Tircis et Amarante ( Livre VIII – Fable 13)

Cette fable-madrigal (tout comme « Le Lion amoureux » », Livre IV, 1) a pris source dans texte publié par l’abbé de Torche « Le démêlé de l’esprit et du cœur » (voir l’excellente analyse faite par Marc Fumaroli dans « La Fontaine – Fables » ; Le Livre de Poche ; Classiques modernes ; La Pochothèque ; édition de Marc Fumaroli ; 1997, p. 895-896).

J’avais Esope quitté,
Pour être tout à Boccace ;
Mais une divinité
Veut revoir sur le Parnasse
Des fables de ma façon.
Or d’aller lui dire «Non»
Sans quelque valable excuse,
Ce n’est pas comme on en use
Avec des divinités,
Surtout quand ce sont de celles
Que la qualité de belles
Fait reines des volontés.
Car, afin que l’on le sache,
C’est Sillery qui s’attache
A vouloir que, de nouveau,
Sire Loup, Sire Corbeau,
Chez moi se parlent en rime.
Qui dit Sillery dit tout :
Peu de gens en leur estime
Lui refusent le haut bout ;
Comment le pourrait-on faire?
Pour venir à notre affaire,
Mes contes, à son avis,
Sont obscurs: les beaux esprits
N’entendent pas toute chose.
Faisons donc quelques récits
Qu’elle déchiffre sans glose:
Amenons des bergers, et puis nous rimerons
Ce que disent entre eux les loups et les moutons.Tircis disait un jour à la jeune Amarante:
«Ah! si vous connaissiez, comme moi, certain mal
Qui nous plaît et qui nous enchante!
Il n’est bien sous le ciel qui vous parût égal:
Souffrez qu’on vous le communique;
Croyez-moi, n’ayez point de peur:
Voudrais-je vous tromper, vous, pour qui je me pique
Des plus doux sentiments que puisse avoir un coeur?»
Amarante aussitôt réplique:
«Comment l’appelez-vous, ce mal? quel est son nom?
– L’amour. – Ce mot est beau: dites-moi quelque marque
A quoi je le pourrai connaître: que sent-on?
-Des peines près de qui le plaisir des monarques
Est ennuyeux et fade: on s’oublie, on se plaît
Toute seule en une forêt.
Se mire-t-on près d’un rivage?
Ce n’est pas soi qu’on voit; on ne voit qu’une image
Qui sans cesse revient, et qui suit en tous lieux:
Pour tout le reste on est sans yeux.
Il est un berger du village
Dont l’abord, dont la voix, dont le nom fait rougir:
On soupire à son souvenir;
On ne sait pas pourquoi, cependant on soupire;
On a peur de le voir, encor qu’on le désire.»
Amarante dit à l’instant:
«Oh! oh! c’est là ce mal que vous me prêchez tant?
Il ne m’est pas nouveau: je pense le connaître.»
Tircis à son but croyait être,
Quand la belle ajouta: «Voilà tout justement
Ce que je sens pour Clidamant
L’autre pensa mourir de dépit et de honte.Il est force gens comme lui,
Qui prétendent n’agir que pour leur propre compte,
Et qui font le marché d’autrui.

Tircis et Amarante: Noms purement littéraires attribués à des bergers et bergères.
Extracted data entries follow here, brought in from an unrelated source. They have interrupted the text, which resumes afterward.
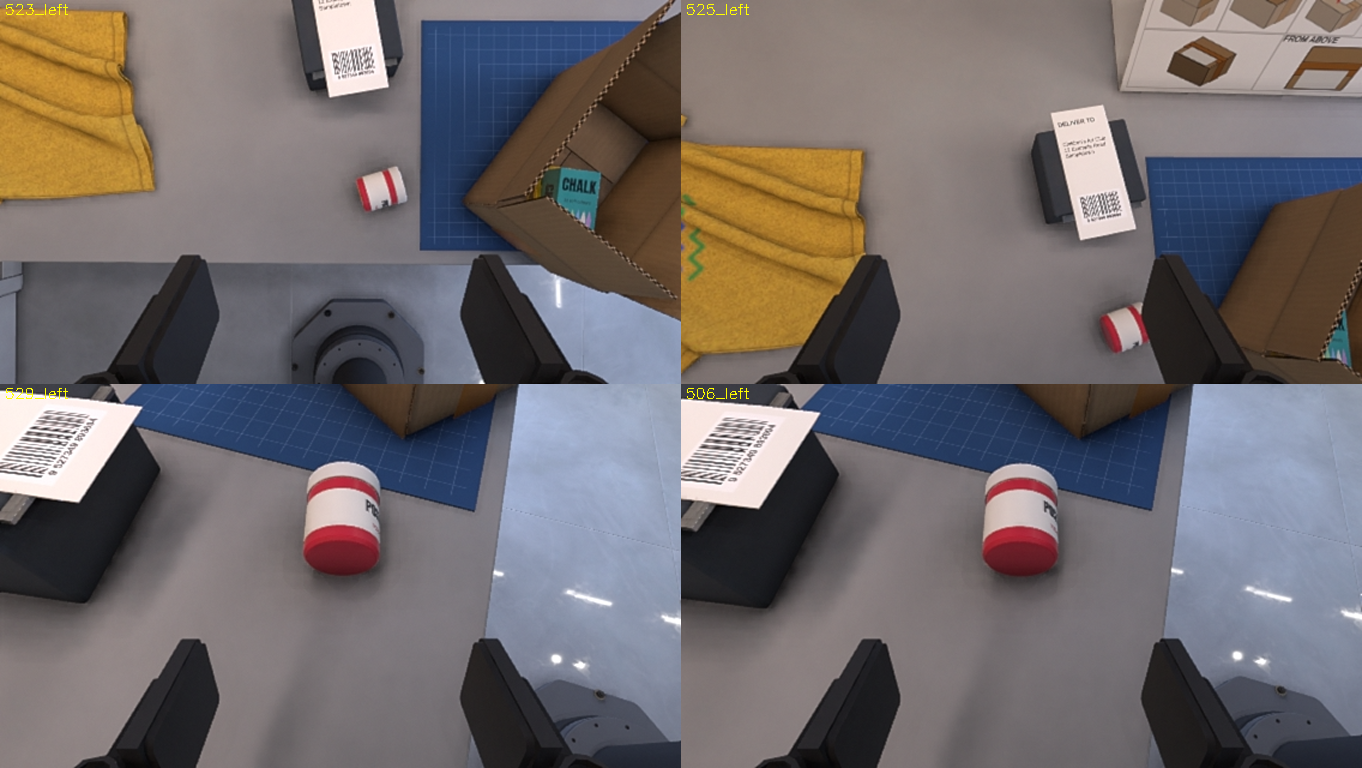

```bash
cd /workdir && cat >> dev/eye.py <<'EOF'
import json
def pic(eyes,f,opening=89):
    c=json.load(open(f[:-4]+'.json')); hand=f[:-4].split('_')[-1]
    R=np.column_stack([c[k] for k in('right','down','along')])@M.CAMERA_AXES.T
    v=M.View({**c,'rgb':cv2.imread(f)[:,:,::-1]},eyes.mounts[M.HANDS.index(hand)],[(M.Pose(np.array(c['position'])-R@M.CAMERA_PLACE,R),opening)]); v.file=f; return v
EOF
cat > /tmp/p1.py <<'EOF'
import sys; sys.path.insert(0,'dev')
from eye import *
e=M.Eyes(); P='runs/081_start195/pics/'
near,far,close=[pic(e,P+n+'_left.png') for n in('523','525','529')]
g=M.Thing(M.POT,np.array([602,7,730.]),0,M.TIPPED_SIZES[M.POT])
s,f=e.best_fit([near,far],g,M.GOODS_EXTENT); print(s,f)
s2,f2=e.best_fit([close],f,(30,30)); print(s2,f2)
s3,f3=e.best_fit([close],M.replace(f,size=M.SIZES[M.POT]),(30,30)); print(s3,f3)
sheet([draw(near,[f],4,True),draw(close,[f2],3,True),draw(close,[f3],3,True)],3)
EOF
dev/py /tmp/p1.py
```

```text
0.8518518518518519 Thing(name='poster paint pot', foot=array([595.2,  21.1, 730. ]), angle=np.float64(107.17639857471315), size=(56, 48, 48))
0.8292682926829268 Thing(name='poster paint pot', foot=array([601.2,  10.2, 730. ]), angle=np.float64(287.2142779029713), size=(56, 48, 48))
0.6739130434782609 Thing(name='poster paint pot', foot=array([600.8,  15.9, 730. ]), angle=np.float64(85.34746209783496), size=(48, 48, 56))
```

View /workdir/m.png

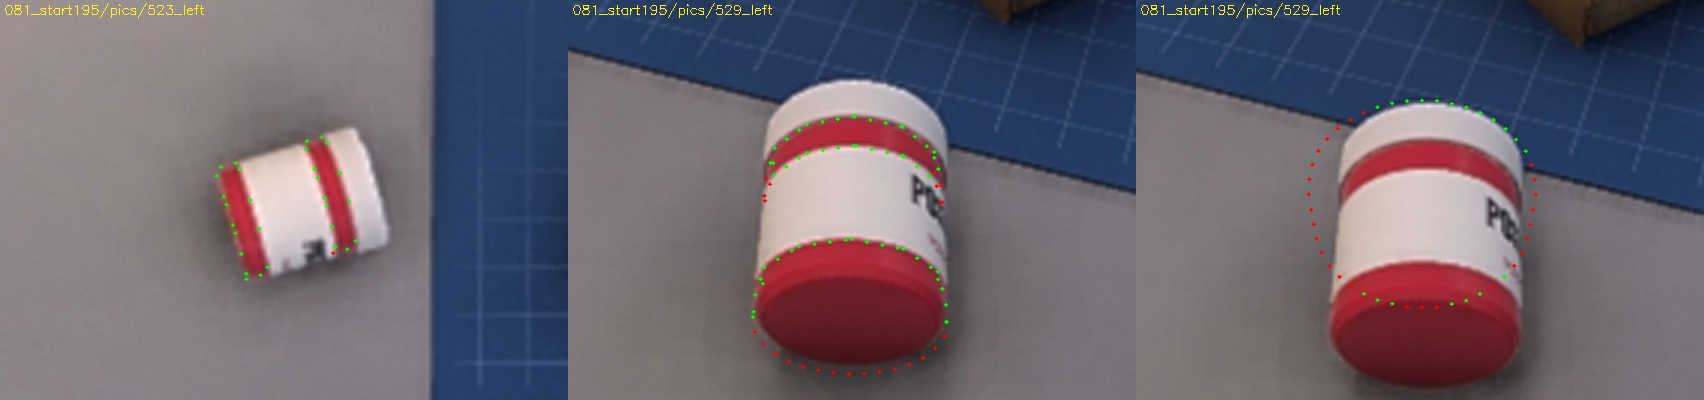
Provenant de Champagne, Gabrielle-Françoise de Sillery était la fille de Louis-Brulart de Sillery et de Marie-Catherine de La Rochefoucauld. Elle était la nièce de François, duc de La Rochefoucauld et auteur des « Maximes « . Mademoiselle de Sillery devait avoir vingt-cinq ans et allait se marier (avec le marquis de La Mothe au Maine) lorsque La Fontaine lui dédicaça cette fable. C’était une femme d’esprit et de goût qui appréciait tout spécialement la poésie.

Boccace, un italien (1313-1375), est l’auteur du « Décaméron », une peinture des mœurs au XIVe siècle. La Fontaine s’inspirera de cet écrivain mythologique et allégorique pour rédiger ses contes libertins.

Parnasse : montagne grecque habitée par les Muses. Il symbolise le monde des Lettres.

Le haut bout: A table, la place la plus recherchée, celle où l’on plaçait le personnage le plus important.

Les beaux esprits n’entendent pas toute chose: Une demoiselle de bon rang s’interdit de comprendre certains textes ! Ainsi, Melle de Sillery n’a pu comprendre les contes libertins que venait d’écrire La Fontaine ; à tout le moins doit-elle donner à croire en sa naïveté.

Clidamant: Un autre nom donné aux bergers.